愛着障害という病名はないが

 精神科の医師に、「私は愛着障害なのではありませんか?」と聞いてみてほしい。精神科の医師はこう言うことだろう。「愛着障害という病名はありません」ときっぱりと言い切るに違いない。そして、愛着障害という精神疾患はないのだから、愛着障害を治す薬もないし、治療法もありませんと続けることだろう。確かに、医学界では愛着障害を精神疾患として取り扱っていないし、治療する医師は殆どいない。しかし、実際に愛着障害で苦しんでいる人は非常に多いし、愛着障害による二次的症状で辛い思いをしている人は想像以上に多い。

 

 ひきこもりの状態にいる人は、日本の中で少なくても115万人いると言われている。このひきこもりになっている本当の原因は、単なるメンタル疾患や精神障害ではなくて、愛着障害だと言っても過言ではないだろう。また、発達障害と診断されている中の多くは、愛着障害の二次的症状として現れているだけであろう。発達障害があることで虐めに遭いひきこもりになっているケースでは、元々愛着障害があると思われる。双極性障害やうつ病などの気分障害においては、愛着障害が根底にあることが少なくないのではないかとみられる。

 

 不登校やひきこもり、そして発達障害や気分障害を起こしている根底に愛着障害があるのではないかと思われる。勿論、すべての対象者が愛着障害だとは言い切れないが、かなりの割合で愛着障害を抱えているのは確かであろう。愛着障害とは精神疾患(病気)ではないが、多くの精神疾患の元になっている可能性は非常に高い。そして、精神疾患だけでなくて生活習慣病を始めとする多くの身体疾患に罹患する要因にもなっている気がする。さらには、パーソナリティ障害(人格障害)を抱えている人にも、不安定な愛着を持つケースが多い。

 

 こんなにも深刻な二次的な症状を起こす愛着障害であるが、どういう訳か精神医学界ではあまり注目しない。

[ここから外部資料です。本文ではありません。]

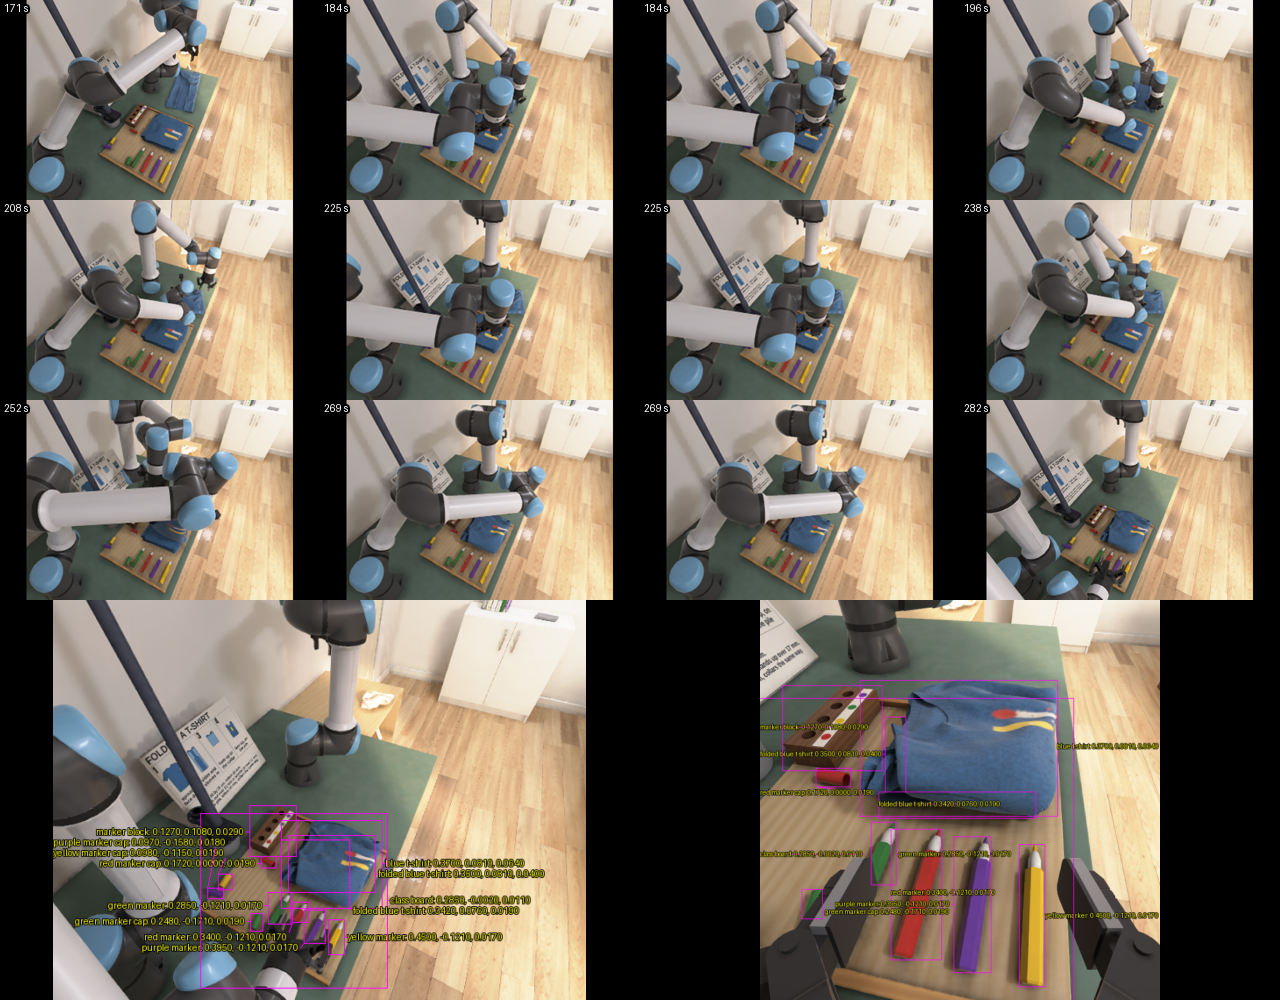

愛着障害が根底にあっての二次的症状だとすれば、投薬治療では完治させられないし、いくら優秀なカウンセラーやセラピストであっても根本治療は不可能である。現代の精神医療において、医学の発達がこれだけ進んでいるのに治療効果が上がらないのは、根本的な疾病の原因を探り当ててないからと言えないだろうか。愛着障害を克服しなければ、精神疾患を完治させられないし、これからも様々な疾患が増え続けるだろう。

 

 殆どの精神疾患と身体疾患の根本原因が愛着障害にあるのではないかと唯一提唱している精神科医が存在する。それは、岡田尊司先生である。岡田先生は、元々はパーソナリティ障害を専門に研究されていた。パーソナリティ障害を抱えて苦しんでいる青少年を、献身的に治療されていらしたのである。パーソナリティ障害に関する著書や研究論文も多数ある。青少年犯罪を起こすパーソナリティ障害の子どもたちを診療していたら、強烈な愛着障害を抱えていることに気付かれたのであろう。それから愛着障害を癒す治療に専念されてきた。

 

 岡田先生の著書に、『死に至る病~あなたを蝕む愛着障害の教委』(光文社新書)というものがある。現代人は何故幸福になれないのか?どうして生きづらさを抱えているのか?何故、こんなにも精神疾患や精神障害を抱えている人々がいるのか?と問われ、それは根底に愛着障害があるからだとこの著書の中で岡田先生は主張されている。そして、驚くことに自分はごく普通の家庭で育ち、両親からたっぷりの愛情を注がれてきたと思っている人でも、愛着障害を抱えているケースが結構多いことにも着目している。こういう人は、原因が解らない強烈な生きづらさを抱えていて、社会への不適応を起こしている。

 

 愛着障害を抱えている人たちは、殆ど漏れなくHSP(ハイリーセンシティブパーソン)を抱えている。神経学的過敏症、並びに心理社会学的過敏症を起こしてしまっている。故に、強烈な生きづらさと適応障害を抱えているのである。また、愛着障害の女性はPMSやPMDDを抱えているケースが非常に多い。そして、過緊張を抱えているが故に、身体のあらゆる場所に疼痛を起こしていることが多い。線維筋痛症を発症することも少なくない。原因の解らない身体の不調やメンタル疾患を抱えていたら、愛着障害があるのではないかと疑ってみたらどうだろうか。愛着障害を癒せたら、心身の不調は見事に解決できるだろう。